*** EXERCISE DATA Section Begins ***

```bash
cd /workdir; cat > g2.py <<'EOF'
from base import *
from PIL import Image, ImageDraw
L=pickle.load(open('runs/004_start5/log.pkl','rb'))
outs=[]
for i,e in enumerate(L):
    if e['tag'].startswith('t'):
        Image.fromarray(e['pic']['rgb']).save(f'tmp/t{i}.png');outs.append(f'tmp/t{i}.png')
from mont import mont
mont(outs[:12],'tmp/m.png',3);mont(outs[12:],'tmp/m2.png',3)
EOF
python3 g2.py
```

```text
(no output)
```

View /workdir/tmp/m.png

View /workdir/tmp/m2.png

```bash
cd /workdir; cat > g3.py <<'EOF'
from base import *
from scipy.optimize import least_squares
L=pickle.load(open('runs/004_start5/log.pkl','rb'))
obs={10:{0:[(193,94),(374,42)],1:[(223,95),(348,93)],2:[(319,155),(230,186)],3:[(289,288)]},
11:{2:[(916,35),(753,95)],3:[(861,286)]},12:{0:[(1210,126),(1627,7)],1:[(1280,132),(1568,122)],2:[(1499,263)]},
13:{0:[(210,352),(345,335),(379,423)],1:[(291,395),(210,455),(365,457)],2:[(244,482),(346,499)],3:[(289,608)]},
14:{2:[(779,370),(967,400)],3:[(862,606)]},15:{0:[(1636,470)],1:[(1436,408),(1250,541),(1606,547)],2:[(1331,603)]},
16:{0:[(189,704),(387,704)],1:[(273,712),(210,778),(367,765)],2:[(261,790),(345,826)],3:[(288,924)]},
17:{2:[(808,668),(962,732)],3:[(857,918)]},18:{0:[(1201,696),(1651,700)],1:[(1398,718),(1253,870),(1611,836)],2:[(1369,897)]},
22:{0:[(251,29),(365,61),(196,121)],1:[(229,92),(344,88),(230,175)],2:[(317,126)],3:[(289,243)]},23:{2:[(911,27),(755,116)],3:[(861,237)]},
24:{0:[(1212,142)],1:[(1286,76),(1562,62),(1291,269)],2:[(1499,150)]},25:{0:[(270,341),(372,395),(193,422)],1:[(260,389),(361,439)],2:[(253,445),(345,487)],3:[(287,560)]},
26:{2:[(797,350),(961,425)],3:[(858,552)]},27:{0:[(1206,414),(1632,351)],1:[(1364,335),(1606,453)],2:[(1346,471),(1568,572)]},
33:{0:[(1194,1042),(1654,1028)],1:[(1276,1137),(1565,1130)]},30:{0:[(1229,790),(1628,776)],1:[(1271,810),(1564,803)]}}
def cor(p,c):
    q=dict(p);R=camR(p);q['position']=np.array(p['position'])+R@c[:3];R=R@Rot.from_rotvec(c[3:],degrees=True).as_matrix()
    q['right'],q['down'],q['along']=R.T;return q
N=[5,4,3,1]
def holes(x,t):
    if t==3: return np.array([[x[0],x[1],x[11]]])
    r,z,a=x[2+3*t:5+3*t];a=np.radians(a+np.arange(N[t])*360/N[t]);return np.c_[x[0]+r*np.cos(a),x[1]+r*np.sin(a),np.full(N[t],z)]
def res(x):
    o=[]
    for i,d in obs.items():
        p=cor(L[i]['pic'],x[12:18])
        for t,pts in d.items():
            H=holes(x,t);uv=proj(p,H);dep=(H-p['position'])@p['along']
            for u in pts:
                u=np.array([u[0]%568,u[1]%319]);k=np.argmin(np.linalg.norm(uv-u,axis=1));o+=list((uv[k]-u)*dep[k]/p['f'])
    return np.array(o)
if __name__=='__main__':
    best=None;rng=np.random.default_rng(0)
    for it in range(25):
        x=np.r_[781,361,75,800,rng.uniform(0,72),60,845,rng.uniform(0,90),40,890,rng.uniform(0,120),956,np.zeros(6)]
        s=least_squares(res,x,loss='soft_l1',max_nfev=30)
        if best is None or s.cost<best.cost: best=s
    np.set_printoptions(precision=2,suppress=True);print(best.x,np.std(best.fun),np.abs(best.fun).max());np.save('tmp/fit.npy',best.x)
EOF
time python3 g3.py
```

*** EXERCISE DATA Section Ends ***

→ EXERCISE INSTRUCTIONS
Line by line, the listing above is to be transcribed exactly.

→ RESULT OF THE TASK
```bash
cd /workdir; cat > g2.py <<'EOF'
from base import *
from PIL import Image, ImageDraw
L=pickle.load(open('runs/004_start5/log.pkl','rb'))
outs=[]
for i,e in enumerate(L):
    if e['tag'].startswith('t'):
        Image.fromarray(e['pic']['rgb']).save(f'tmp/t{i}.png');outs.append(f'tmp/t{i}.png')
from mont import mont
mont(outs[:12],'tmp/m.png',3);mont(outs[12:],'tmp/m2.png',3)
EOF
python3 g2.py
```

```text
(no output)
```

View /workdir/tmp/m.png

View /workdir/tmp/m2.png

```bash
cd /workdir; cat > g3.py <<'EOF'
from base import *
from scipy.optimize import least_squares
L=pickle.load(open('runs/004_start5/log.pkl','rb'))
obs={10:{0:[(193,94),(374,42)],1:[(223,95),(348,93)],2:[(319,155),(230,186)],3:[(289,288)]},
11:{2:[(916,35),(753,95)],3:[(861,286)]},12:{0:[(1210,126),(1627,7)],1:[(1280,132),(1568,122)],2:[(1499,263)]},
13:{0:[(210,352),(345,335),(379,423)],1:[(291,395),(210,455),(365,457)],2:[(244,482),(346,499)],3:[(289,608)]},
14:{2:[(779,370),(967,400)],3:[(862,606)]},15:{0:[(1636,470)],1:[(1436,408),(1250,541),(1606,547)],2:[(1331,603)]},
16:{0:[(189,704),(387,704)],1:[(273,712),(210,778),(367,765)],2:[(261,790),(345,826)],3:[(288,924)]},
17:{2:[(808,668),(962,732)],3:[(857,918)]},18:{0:[(1201,696),(1651,700)],1:[(1398,718),(1253,870),(1611,836)],2:[(1369,897)]},
22:{0:[(251,29),(365,61),(196,121)],1:[(229,92),(344,88),(230,175)],2:[(317,126)],3:[(289,243)]},23:{2:[(911,27),(755,116)],3:[(861,237)]},
24:{0:[(1212,142)],1:[(1286,76),(1562,62),(1291,269)],2:[(1499,150)]},25:{0:[(270,341),(372,395),(193,422)],1:[(260,389),(361,439)],2:[(253,445),(345,487)],3:[(287,560)]},
26:{2:[(797,350),(961,425)],3:[(858,552)]},27:{0:[(1206,414),(1632,351)],1:[(1364,335),(1606,453)],2:[(1346,471),(1568,572)]},
33:{0:[(1194,1042),(1654,1028)],1:[(1276,1137),(1565,1130)]},30:{0:[(1229,790),(1628,776)],1:[(1271,810),(1564,803)]}}
def cor(p,c):
    q=dict(p);R=camR(p);q['position']=np.array(p['position'])+R@c[:3];R=R@Rot.from_rotvec(c[3:],degrees=True).as_matrix()
    q['right'],q['down'],q['along']=R.T;return q
N=[5,4,3,1]
def holes(x,t):
    if t==3: return np.array([[x[0],x[1],x[11]]])
    r,z,a=x[2+3*t:5+3*t];a=np.radians(a+np.arange(N[t])*360/N[t]);return np.c_[x[0]+r*np.cos(a),x[1]+r*np.sin(a),np.full(N[t],z)]
def res(x):
    o=[]
    for i,d in obs.items():
        p=cor(L[i]['pic'],x[12:18])
        for t,pts in d.items():
            H=holes(x,t);uv=proj(p,H);dep=(H-p['position'])@p['along']
            for u in pts:
                u=np.array([u[0]%568,u[1]%319]);k=np.argmin(np.linalg.norm(uv-u,axis=1));o+=list((uv[k]-u)*dep[k]/p['f'])
    return np.array(o)
if __name__=='__main__':
    best=None;rng=np.random.default_rng(0)
    for it in range(25):
        x=np.r_[781,361,75,800,rng.uniform(0,72),60,845,rng.uniform(0,90),40,890,rng.uniform(0,120),956,np.zeros(6)]
        s=least_squares(res,x,loss='soft_l1',max_nfev=30)
        if best is None or s.cost<best.cost: best=s
    np.set_printoptions(precision=2,suppress=True);print(best.x,np.std(best.fun),np.abs(best.fun).max());np.save('tmp/fit.npy',best.x)
EOF
time python3 g3.py
```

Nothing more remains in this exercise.